The original U.S. enemy, al Qaeda, is already a spent force in that part of the world. In addition, the Indian government is already assisting Afghanistan economically and Afghan forces militarily and would have an incentive to do much more if the United States withdrew from the fight. India doesn’t want its arch rival Pakistan’s support of the Taliban insurgents in Afghanistan to result in a Taliban-controlled or influenced Afghan government that will augment Pakistan’s power in the South Asian region. Thus, the United States could let India, which has greater strategic interest in this local war than does the United States these days, take over countering the Taliban and ISIS in the region.

In addition to re-escalating an already unsuccessful Afghan War, some in the Trump administration want to ramp up the fight in Syria and assistance to the Saudi Arabian-led coalition against the Houthi rebels in Yemen, who are loosely aligned with Saudi-rival Iran.

Trump, seemingly only to prove he was tougher than President Obama was in Syria, mounted a for-show cruise missile attack on a Syrian air base after an alleged chemical weapons attack by the Bashar al-Assad regime. Before the U.S. attack, the Trump administration warned the Russians and the thus the Syrians that it was coming, thus severely mitigating its effect. Lately, however, some in the Trump administration want to widen the war against ISIS in Syria to include Iranian sponsored militias that are also fighting ISIS. Yet the perils of escalation in Syria became apparent when a Syrian government plane dropped bombs near U.S. sponsored rebels, U.S. aircraft shot down the plane, and then the Russians declared that any American aircraft flying over Syrian government-controlled areas would be tracked as potential targets. Russian downing of an American aircraft or vice versa would be an unneeded and dangerous escalation between two nuclear armed great powers over the outcome of a civil war in a country that is not strategic to the United States.

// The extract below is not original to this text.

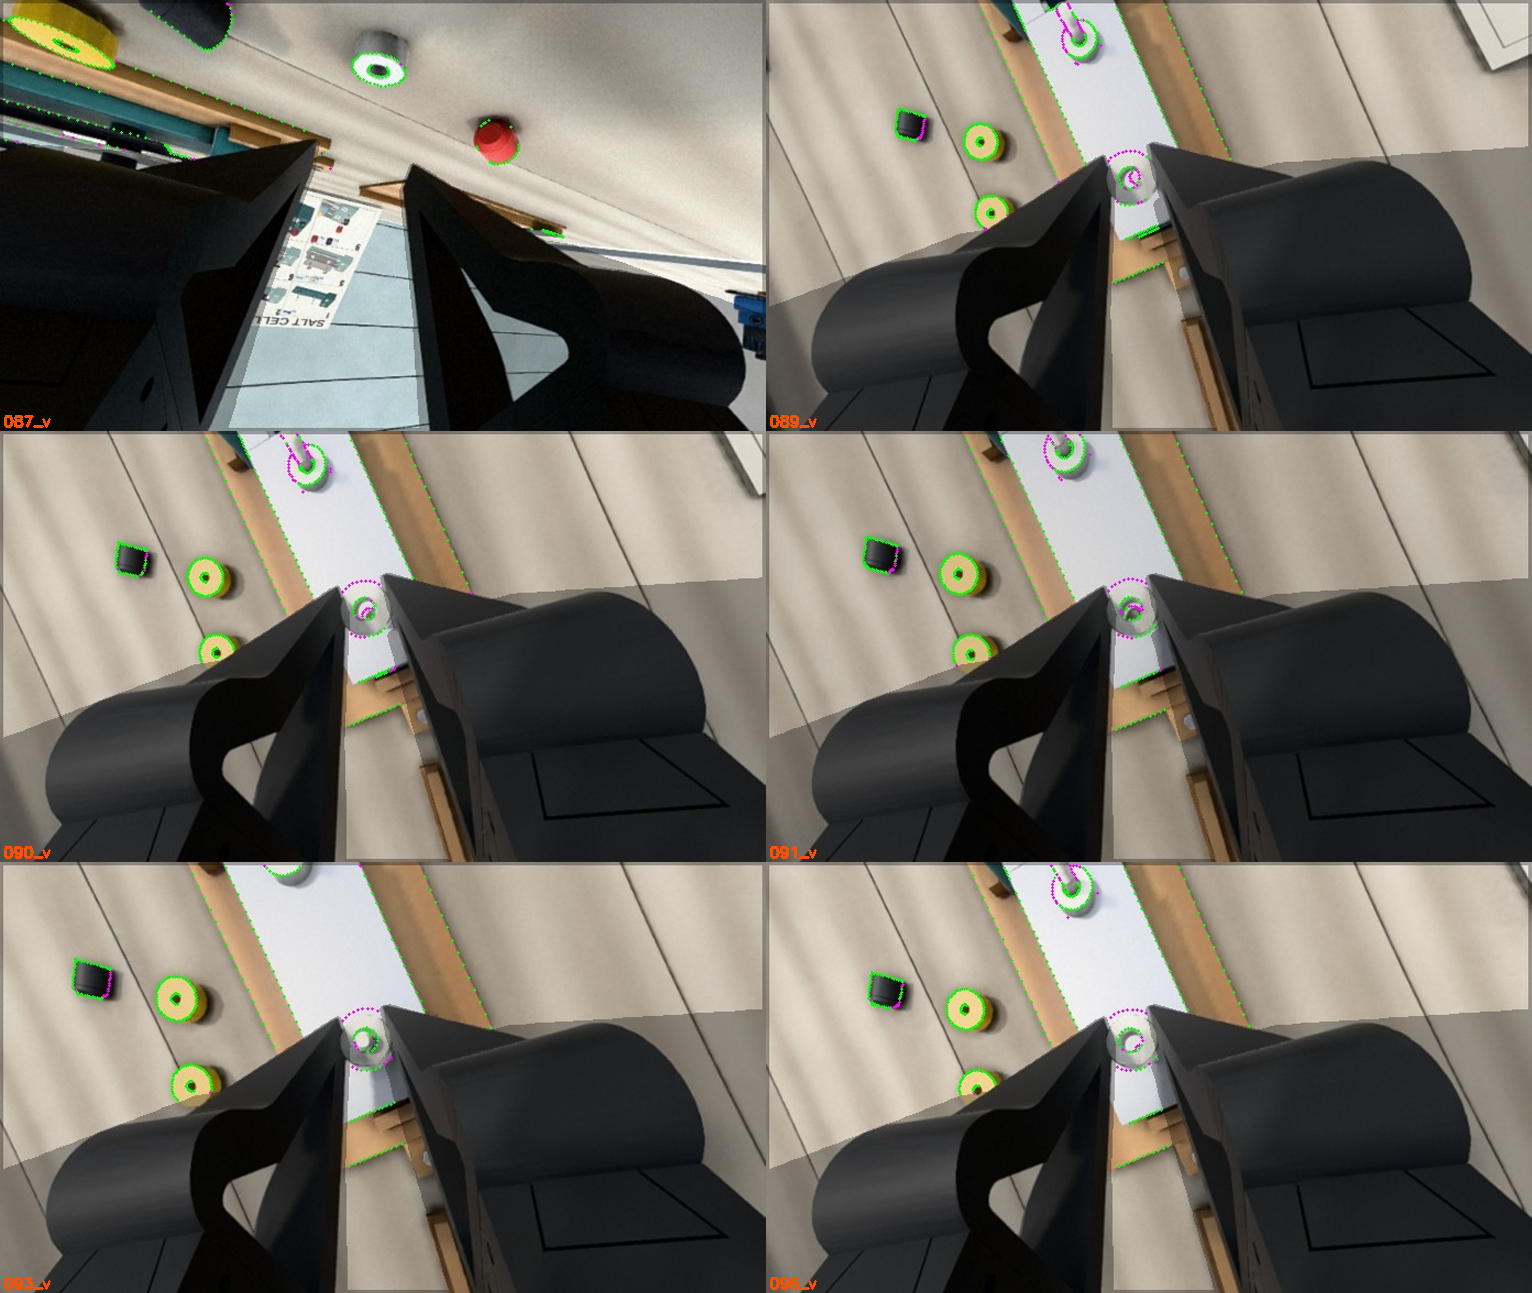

The desire of some Trump administration officials to go after Iranian-sponsored militias in Syria is part of a larger Trump inclination to support Saudi Arabia in its regional rivalry with Iran in the Persian Gulf. That regional rivalry is also playing out in the destitute country of Yemen, with the United States selling the despotic Saudis a fresh batch of expensive military equipment, some of which will probably be used to kill Houthis in Yemen, including lots of civilians. Yet if Syria is not strategic to the United States, the poor nation of Yemen is certainly not either.

In Syrian civil war, the United States should sit back and watch its adversaries fight each other—ISIS and other radical Sunni Islamists versus Iran, Iranian-sponsored militias, the autocratic Syrian government, and Russia. In the internecine conflict in Yemen, the Saudi coalition, which has already killed many civilians, is hardly better than Iran. In the Afghan civil war, the United States should accept defeat, withdraw its forces—instead of re-escalating the war—and let India fully take over assisting the Afghan military in its fight against the Taliban and ISIS. In sum, Trump should avoid getting co-opted by the U.S. military and honor his campaign rhetoric, which implied staying out of non-strategic brushfire wars.